Mr. SMITH was a popular man in his community. Although sometimes the victim of a pasquinade in the opposition papers, from which he could not well escape, being so prominent a man on his own side, he never was attacked with that envenomed bitterness which other men felt. He loved his friends warmly, but hated his enemies with equal warmth. He would not injure the latter, but he despised them. Those who knew him longest liked him best, and when once he became a freind he was so always. He had a warm affection for fraternal societies. He was admitted into the ancient and honorable order of Free Masons as soon as he arrived at age, and remained with them all his life time, being advanced to the highest degrees of the order. When in Minnesota he opened a Masonic lodge. In 1841 he united as a charter member in organizing a lodge of the Independent Order of Odd Fellows, advancing in this through the higher degrees ; and in Minnesota he assisted in establishing a lodge of Odd Fellows there. He was a Knight Templar as a Mason and an encampment member in Odd Fellowship.

Upon his return from Minnesota Mr. SMITH came to Hamilton, and bought his father's old homestead, upon which he settled, giving little attention to public affairs, but much to his books and the duties of his farm. He was active and energetic in the prosecution of the war for the Union, and did all that he could to arouse and inform the public mind upon the real merits of the contest. Four of his sons went out to the army, one dying soon after peace was assured. Mr. SMITH remained at home until the time of his death, which occured on the 28th of September, 1866, in the sixty-eighth year of his age.

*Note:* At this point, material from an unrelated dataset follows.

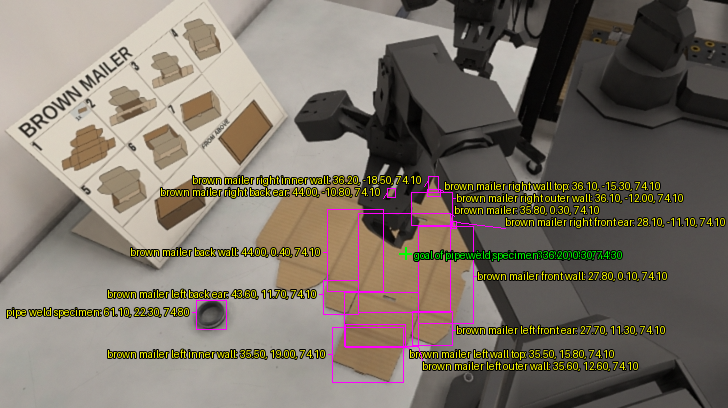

On the 21st of November, 1827, he married Miss Eleanor A. MCMECHAN, daughter of the Rev. James MCMECHAN, an early Presbyterian minister of this region, and a native of Ireland. Mrs. SMITH survived him, dying March 6th, 1879. He had by this marriage five sons and four daughters, of whom but one died before the father. They are as follows : Mrs. Marcella S. WEBB ; J. William C. was captain of the Butler Pioneers in the twenty-sixth Regiment O. V. I., in the late Rebellion, died in 1873 ; Ada died in 1836, aged three years ; Charles Kilgore, colonel and assistant quartermaster in the war, died in 1870 ; Edward Hudsan, Ellen A., Jesse C., Mary Florence, and Park W. Mary Florence SMITH was married to Edward W. SCHENCK, and had four children, Ginevra Eleanor, Zenaide C., Lessie L. and Charles K. Jesse L. died August, 1871, and Charles K. in April, 1875, in the third year of his age.